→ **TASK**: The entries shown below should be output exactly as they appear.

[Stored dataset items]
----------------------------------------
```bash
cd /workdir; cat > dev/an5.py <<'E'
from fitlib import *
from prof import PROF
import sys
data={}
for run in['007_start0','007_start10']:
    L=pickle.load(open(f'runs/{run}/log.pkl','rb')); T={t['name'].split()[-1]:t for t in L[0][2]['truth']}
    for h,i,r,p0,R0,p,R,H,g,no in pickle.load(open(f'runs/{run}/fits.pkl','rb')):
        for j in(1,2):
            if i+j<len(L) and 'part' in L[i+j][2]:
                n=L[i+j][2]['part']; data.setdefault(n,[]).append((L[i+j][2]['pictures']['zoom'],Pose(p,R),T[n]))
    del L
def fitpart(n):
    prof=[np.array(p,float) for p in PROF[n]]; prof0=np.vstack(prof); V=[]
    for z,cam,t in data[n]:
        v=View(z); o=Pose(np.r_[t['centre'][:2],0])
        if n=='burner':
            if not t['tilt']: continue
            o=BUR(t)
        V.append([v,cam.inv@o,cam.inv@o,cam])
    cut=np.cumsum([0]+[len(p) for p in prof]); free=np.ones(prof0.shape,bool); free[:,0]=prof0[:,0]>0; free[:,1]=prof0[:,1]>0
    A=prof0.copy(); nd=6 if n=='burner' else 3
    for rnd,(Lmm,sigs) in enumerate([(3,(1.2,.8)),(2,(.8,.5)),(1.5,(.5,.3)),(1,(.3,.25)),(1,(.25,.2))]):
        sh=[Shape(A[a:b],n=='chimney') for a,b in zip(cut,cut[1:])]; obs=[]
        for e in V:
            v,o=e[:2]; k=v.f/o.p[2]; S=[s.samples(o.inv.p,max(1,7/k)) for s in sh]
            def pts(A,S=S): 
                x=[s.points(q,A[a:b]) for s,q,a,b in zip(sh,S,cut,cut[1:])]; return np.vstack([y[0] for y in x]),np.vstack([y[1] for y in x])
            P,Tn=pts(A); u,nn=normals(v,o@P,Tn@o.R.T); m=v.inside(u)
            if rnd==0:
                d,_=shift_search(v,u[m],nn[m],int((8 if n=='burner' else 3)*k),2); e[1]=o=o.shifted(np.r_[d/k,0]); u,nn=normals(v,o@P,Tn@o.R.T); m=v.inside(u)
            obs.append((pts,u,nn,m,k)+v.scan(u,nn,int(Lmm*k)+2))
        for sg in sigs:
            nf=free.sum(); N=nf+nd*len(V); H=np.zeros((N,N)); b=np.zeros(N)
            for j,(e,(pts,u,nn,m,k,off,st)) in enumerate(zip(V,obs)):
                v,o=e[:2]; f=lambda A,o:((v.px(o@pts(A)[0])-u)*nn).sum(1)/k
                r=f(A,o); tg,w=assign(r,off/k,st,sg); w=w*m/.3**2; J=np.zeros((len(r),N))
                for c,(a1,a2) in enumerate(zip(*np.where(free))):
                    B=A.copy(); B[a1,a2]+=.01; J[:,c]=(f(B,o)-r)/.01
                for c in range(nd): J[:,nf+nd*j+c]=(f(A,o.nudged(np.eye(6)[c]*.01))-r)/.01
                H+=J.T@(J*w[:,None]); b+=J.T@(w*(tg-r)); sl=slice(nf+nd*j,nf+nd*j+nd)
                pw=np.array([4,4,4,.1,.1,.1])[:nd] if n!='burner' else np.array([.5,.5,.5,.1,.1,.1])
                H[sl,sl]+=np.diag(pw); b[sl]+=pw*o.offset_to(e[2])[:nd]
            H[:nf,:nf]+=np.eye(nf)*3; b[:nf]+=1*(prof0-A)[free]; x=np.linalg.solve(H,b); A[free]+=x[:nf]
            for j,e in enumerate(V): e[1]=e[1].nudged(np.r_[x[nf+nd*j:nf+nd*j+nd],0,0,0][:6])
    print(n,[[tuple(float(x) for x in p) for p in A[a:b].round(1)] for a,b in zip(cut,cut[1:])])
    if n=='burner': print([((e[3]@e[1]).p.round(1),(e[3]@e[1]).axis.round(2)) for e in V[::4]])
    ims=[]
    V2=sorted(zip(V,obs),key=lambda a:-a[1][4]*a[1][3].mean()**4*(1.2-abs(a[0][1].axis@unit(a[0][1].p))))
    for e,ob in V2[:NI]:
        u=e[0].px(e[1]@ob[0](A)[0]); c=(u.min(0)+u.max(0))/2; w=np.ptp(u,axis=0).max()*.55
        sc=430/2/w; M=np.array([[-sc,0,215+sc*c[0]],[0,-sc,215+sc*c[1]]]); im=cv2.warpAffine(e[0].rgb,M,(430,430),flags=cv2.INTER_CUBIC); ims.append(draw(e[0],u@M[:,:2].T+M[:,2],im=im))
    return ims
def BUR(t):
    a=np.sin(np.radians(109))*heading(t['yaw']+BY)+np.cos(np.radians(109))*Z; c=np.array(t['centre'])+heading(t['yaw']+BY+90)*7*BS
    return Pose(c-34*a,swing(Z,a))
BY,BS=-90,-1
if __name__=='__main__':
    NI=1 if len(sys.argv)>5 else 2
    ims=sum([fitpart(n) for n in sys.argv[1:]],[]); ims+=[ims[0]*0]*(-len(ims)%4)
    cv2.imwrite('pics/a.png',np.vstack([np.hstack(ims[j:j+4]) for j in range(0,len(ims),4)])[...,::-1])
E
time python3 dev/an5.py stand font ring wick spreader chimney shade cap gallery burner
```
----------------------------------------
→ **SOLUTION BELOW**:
```bash
cd /workdir; cat > dev/an5.py <<'E'
from fitlib import *
from prof import PROF
import sys
data={}
for run in['007_start0','007_start10']:
    L=pickle.load(open(f'runs/{run}/log.pkl','rb')); T={t['name'].split()[-1]:t for t in L[0][2]['truth']}
    for h,i,r,p0,R0,p,R,H,g,no in pickle.load(open(f'runs/{run}/fits.pkl','rb')):
        for j in(1,2):
            if i+j<len(L) and 'part' in L[i+j][2]:
                n=L[i+j][2]['part']; data.setdefault(n,[]).append((L[i+j][2]['pictures']['zoom'],Pose(p,R),T[n]))
    del L
def fitpart(n):
    prof=[np.array(p,float) for p in PROF[n]]; prof0=np.vstack(prof); V=[]
    for z,cam,t in data[n]:
        v=View(z); o=Pose(np.r_[t['centre'][:2],0])
        if n=='burner':
            if not t['tilt']: continue
            o=BUR(t)
        V.append([v,cam.inv@o,cam.inv@o,cam])
    cut=np.cumsum([0]+[len(p) for p in prof]); free=np.ones(prof0.shape,bool); free[:,0]=prof0[:,0]>0; free[:,1]=prof0[:,1]>0
    A=prof0.copy(); nd=6 if n=='burner' else 3
    for rnd,(Lmm,sigs) in enumerate([(3,(1.2,.8)),(2,(.8,.5)),(1.5,(.5,.3)),(1,(.3,.25)),(1,(.25,.2))]):
        sh=[Shape(A[a:b],n=='chimney') for a,b in zip(cut,cut[1:])]; obs=[]
        for e in V:
            v,o=e[:2]; k=v.f/o.p[2]; S=[s.samples(o.inv.p,max(1,7/k)) for s in sh]
            def pts(A,S=S): 
                x=[s.points(q,A[a:b]) for s,q,a,b in zip(sh,S,cut,cut[1:])]; return np.vstack([y[0] for y in x]),np.vstack([y[1] for y in x])
            P,Tn=pts(A); u,nn=normals(v,o@P,Tn@o.R.T); m=v.inside(u)
            if rnd==0:
                d,_=shift_search(v,u[m],nn[m],int((8 if n=='burner' else 3)*k),2); e[1]=o=o.shifted(np.r_[d/k,0]); u,nn=normals(v,o@P,Tn@o.R.T); m=v.inside(u)
            obs.append((pts,u,nn,m,k)+v.scan(u,nn,int(Lmm*k)+2))
        for sg in sigs:
            nf=free.sum(); N=nf+nd*len(V); H=np.zeros((N,N)); b=np.zeros(N)
            for j,(e,(pts,u,nn,m,k,off,st)) in enumerate(zip(V,obs)):
                v,o=e[:2]; f=lambda A,o:((v.px(o@pts(A)[0])-u)*nn).sum(1)/k
                r=f(A,o); tg,w=assign(r,off/k,st,sg); w=w*m/.3**2; J=np.zeros((len(r),N))
                for c,(a1,a2) in enumerate(zip(*np.where(free))):
                    B=A.copy(); B[a1,a2]+=.01; J[:,c]=(f(B,o)-r)/.01
                for c in range(nd): J[:,nf+nd*j+c]=(f(A,o.nudged(np.eye(6)[c]*.01))-r)/.01
                H+=J.T@(J*w[:,None]); b+=J.T@(w*(tg-r)); sl=slice(nf+nd*j,nf+nd*j+nd)
                pw=np.array([4,4,4,.1,.1,.1])[:nd] if n!='burner' else np.array([.5,.5,.5,.1,.1,.1])
                H[sl,sl]+=np.diag(pw); b[sl]+=pw*o.offset_to(e[2])[:nd]
            H[:nf,:nf]+=np.eye(nf)*3; b[:nf]+=1*(prof0-A)[free]; x=np.linalg.solve(H,b); A[free]+=x[:nf]
            for j,e in enumerate(V): e[1]=e[1].nudged(np.r_[x[nf+nd*j:nf+nd*j+nd],0,0,0][:6])
    print(n,[[tuple(float(x) for x in p) for p in A[a:b].round(1)] for a,b in zip(cut,cut[1:])])
    if n=='burner': print([((e[3]@e[1]).p.round(1),(e[3]@e[1]).axis.round(2)) for e in V[::4]])
    ims=[]
    V2=sorted(zip(V,obs),key=lambda a:-a[1][4]*a[1][3].mean()**4*(1.2-abs(a[0][1].axis@unit(a[0][1].p))))
    for e,ob in V2[:NI]:
        u=e[0].px(e[1]@ob[0](A)[0]); c=(u.min(0)+u.max(0))/2; w=np.ptp(u,axis=0).max()*.55
        sc=430/2/w; M=np.array([[-sc,0,215+sc*c[0]],[0,-sc,215+sc*c[1]]]); im=cv2.warpAffine(e[0].rgb,M,(430,430),flags=cv2.INTER_CUBIC); ims.append(draw(e[0],u@M[:,:2].T+M[:,2],im=im))
    return ims
def BUR(t):
    a=np.sin(np.radians(109))*heading(t['yaw']+BY)+np.cos(np.radians(109))*Z; c=np.array(t['centre'])+heading(t['yaw']+BY+90)*7*BS
    return Pose(c-34*a,swing(Z,a))
BY,BS=-90,-1
if __name__=='__main__':
    NI=1 if len(sys.argv)>5 else 2
    ims=sum([fitpart(n) for n in sys.argv[1:]],[]); ims+=[ims[0]*0]*(-len(ims)%4)
    cv2.imwrite('pics/a.png',np.vstack([np.hstack(ims[j:j+4]) for j in range(0,len(ims),4)])[...,::-1])
E
time python3 dev/an5.py stand font ring wick spreader chimney shade cap gallery burner
```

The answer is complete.